The Bible is recognized as the world’s best-selling book, the foundation of faith, an essential guide to daily life, and a formative influence on Western culture. It can be, nevertheless, difficult or puzzling for the modern reader, separated over many centuries by language and culture. To that end, Eerdmans has long been devoted to providing helpful resources for studying the biblical text—a broad array of commentaries, dictionaries, encyclopedias, and other reference works.

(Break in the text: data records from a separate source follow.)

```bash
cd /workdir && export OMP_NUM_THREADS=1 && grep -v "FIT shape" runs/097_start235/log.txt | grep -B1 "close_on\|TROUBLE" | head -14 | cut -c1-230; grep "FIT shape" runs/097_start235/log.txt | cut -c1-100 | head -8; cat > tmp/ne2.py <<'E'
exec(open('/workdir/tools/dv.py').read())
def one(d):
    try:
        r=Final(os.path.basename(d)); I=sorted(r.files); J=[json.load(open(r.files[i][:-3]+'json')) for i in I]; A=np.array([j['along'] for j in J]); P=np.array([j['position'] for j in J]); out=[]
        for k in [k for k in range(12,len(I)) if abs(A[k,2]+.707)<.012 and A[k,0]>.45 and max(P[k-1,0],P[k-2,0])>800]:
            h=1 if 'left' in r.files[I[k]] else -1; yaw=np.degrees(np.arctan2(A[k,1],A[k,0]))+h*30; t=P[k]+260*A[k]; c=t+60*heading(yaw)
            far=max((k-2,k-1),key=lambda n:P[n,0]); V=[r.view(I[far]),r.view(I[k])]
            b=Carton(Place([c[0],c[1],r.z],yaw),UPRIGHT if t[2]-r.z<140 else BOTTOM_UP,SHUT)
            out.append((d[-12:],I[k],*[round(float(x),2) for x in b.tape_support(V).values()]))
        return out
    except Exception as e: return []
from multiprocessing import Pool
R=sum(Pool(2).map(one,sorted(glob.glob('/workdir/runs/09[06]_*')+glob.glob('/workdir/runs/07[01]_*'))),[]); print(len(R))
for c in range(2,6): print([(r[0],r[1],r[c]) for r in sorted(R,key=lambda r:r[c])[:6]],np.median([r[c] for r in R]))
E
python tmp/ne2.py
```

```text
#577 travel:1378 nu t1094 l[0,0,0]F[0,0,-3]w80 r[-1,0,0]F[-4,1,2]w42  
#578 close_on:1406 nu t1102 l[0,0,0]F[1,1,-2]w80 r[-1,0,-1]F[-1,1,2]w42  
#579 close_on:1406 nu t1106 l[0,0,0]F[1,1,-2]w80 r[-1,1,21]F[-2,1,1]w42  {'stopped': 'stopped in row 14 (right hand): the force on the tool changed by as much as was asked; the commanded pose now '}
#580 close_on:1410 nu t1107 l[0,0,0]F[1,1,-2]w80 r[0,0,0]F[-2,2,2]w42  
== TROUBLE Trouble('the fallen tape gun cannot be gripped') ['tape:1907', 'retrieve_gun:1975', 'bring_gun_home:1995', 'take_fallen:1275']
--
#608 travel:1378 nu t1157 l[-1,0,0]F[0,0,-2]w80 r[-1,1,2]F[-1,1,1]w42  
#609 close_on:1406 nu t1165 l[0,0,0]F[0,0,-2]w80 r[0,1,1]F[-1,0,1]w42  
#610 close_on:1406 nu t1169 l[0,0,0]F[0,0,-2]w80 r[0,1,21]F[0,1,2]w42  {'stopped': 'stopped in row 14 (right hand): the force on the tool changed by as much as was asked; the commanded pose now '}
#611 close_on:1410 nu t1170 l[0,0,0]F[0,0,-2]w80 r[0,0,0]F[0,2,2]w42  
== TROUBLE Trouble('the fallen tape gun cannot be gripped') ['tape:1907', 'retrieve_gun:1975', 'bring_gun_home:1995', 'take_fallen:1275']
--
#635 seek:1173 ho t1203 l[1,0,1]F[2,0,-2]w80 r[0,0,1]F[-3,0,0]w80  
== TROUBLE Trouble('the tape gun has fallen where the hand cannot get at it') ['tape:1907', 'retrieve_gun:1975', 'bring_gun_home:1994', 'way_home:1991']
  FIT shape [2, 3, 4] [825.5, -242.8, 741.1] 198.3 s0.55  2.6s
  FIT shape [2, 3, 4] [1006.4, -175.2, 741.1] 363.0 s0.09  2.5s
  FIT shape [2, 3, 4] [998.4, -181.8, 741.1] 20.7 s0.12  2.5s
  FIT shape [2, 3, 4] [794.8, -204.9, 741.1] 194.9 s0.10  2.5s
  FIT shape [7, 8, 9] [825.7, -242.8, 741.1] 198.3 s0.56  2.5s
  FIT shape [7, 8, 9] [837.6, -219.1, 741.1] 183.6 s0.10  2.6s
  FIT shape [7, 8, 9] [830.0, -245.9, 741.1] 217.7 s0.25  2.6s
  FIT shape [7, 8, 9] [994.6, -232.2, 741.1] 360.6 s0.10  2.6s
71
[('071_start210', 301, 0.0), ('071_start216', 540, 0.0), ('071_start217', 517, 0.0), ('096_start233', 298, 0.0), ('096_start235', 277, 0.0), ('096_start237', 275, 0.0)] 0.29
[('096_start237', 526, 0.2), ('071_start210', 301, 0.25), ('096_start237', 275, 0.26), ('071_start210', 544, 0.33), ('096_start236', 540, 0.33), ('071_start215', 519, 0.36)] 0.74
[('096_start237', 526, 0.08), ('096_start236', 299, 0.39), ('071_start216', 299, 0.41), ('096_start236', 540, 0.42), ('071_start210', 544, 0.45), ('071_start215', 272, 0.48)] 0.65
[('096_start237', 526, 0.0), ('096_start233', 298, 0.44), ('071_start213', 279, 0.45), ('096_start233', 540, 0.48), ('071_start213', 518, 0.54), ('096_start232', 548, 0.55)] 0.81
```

Recent contributions include the Eerdmans Dictionary of the Bible, the Eerdmans Dictionary of Early Judaism, and volumes in the New International Commentary series (Old and New Testament), the Two Horizons commentary series on the Old and New Testament, and the Pillar New Testament Commentary series.
Now we are proud to offer the new Eerdmans Companion to the Bible, edited by Gordon D. Fee and Robert L. Hubbard Jr. By its very nature as a Companion, this volume is by no means intended as a substitute for reading the biblical text itself. Rather, we envision the reader approaching Scripture with the Bible in one hand and the Companion in the other. In this way the Companion may serve as a guide to the Word, a practical resource for studying and reflecting on the biblical account. It is designed to be used with any translation of the Bible.
When preparing a resource of this type, one does not think in terms of days or months, but of years, and in some cases decades. The seeds for the Companion were sown in 1998, when members of the Eerdmans biblical studies team met with potential editors at the annual Society of Biblical Literature meeting in Orlando, Florida, to brainstorm content and format. The intervening years saw not only changes in participants but a growing realization that, despite alarming reports of biblical illiteracy, today’s readers display an increasingly sophisticated hunger for the insights of responsible, current biblical scholarship, curiosity about the Bible’s ancient setting as illuminated by recent discoveries, and a heightened concern for the implications of Scripture for the world today.
A comprehensive work of this type depends on many talented persons who generously share their knowledge of the riches of the Bible. To oversee this venture we enlisted two preeminent biblical scholars as general editors — Robert L. Hubbard Jr. and Gordon D. Fee, coincidentally the general editors of the NICOT and NICNT, respectively. They in turn were aided by a team of six consulting editors, first-rank scholars in their own right, who collaborated on choosing topics, recommending and inviting contributors, and reviewing the various entries as well as writing introductory articles. Serving in this capacity were T. Desmond Alexander, Joel B. Green, Richard N. Longenecker, Tremper Longman III, Marianne Meye Thompson, and Willem A. VanGemeren.
The editors and some sixty contributors garnered a vast array of useful information, making a concerted effort to present it in clear, reader-friendly fashion. Recognizing that some readers may be new to the Bible, with no previous background in biblical studies, the challenge has been to keep technical matters to a minimum, focusing fully on the content and meaning of the Bible and sensitively reflecting readers’ concern for issues directly relevant to the quest for greater understanding and appreciation of what the Bible has to convey.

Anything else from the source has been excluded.